L’esame autoptico evidenzierebbe la sussistenza di elementi di responsabilità sanitaria per il decesso di una donna morta soffocata dal cibo servito in Ospedale

Sono sette, tra medici e infermieri,  i sanitari indagati per il decesso di una donna morta soffocata dal cibo nel maggio del 2017.

La signora, secondo la ricostruzione di Venezia Today, era ricoverata presso il reparto di medicina di un nosocomio del veneziano. Il giorno precedente aveva subito un intervento di tromboarteriectomia femorale. Soffriva, infatti, di diabete e di gravi insufficienze renali e del distretto arterioso degli arti inferiori.

Il giorno seguente, poco prima delle 13, il figlio della signora era stato raggiunto telefonicamente da un’infermiera e poi dal primario. I sanitari lo avvertivano che la madre si era soffocata con il cibo che stava mangiando e che era stata trasportata d’urgenza in Rianimazione. Alle 14.20 veniva dichiarato il decesso.

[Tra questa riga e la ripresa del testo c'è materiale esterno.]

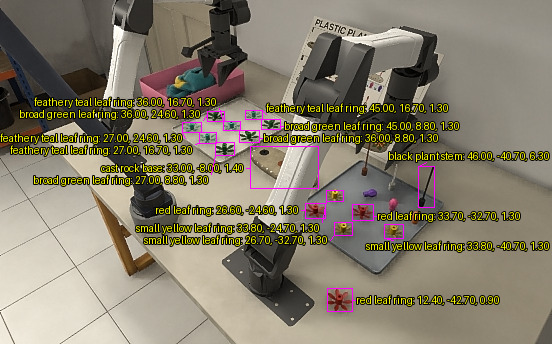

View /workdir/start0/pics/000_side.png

I familiari, sollevando dubbi circa le responsabilità del personale sanitario, avevano deciso di presentare un esposto sull’accaduto. La Procura aveva quindi aperto un fascicolo per omicidio colposo, iscrivendo nel registro degli indagati i sette sanitari. Questi erano  tutti presenti in reparto al momento della tragedia o intervenuti in seconda battuta per tentare di salvare la vita alla paziente.

Il Pubblico ministero disposto l’autopsia sul corpo della vittima.

L’esame necrospcopico avrebbe confermato come causa del decesso l’ostruzione delle vie aeree dovuto a un pezzo di spezzatino. Il medico legale, nelle sue conclusioni, avrebbe inoltre ravvisato estremi di colpa nella condotta della sanitaria che l’aveva in cura. Lo fa sapere lo Studio 3A, che segue la vicenda per conto della famiglia.

Il perito sottolinea, in particolare, che per una paziente così sensibile e reduce da una recentissima operazione , sarebbe stato preferibile evitare una nutrizione per via orale. In ogni caso, trattandosi di una paziente soporosa, l’infermiera che ne aveva la responsabilità non avrebbe dovuto affidare la somministrazione di quel pasto a una volontaria. Quest’ultima, infatti, non era preparata “per l’esecuzione di simili manovre e per il riconoscimento precoce dei sintomi di asfissia da intasamento delle vie aeree”.

La parola passa ora al Sostituto procuratore, che dovrà valutare la sussistenza di elementi di responsabilità penale in capo agli indagati.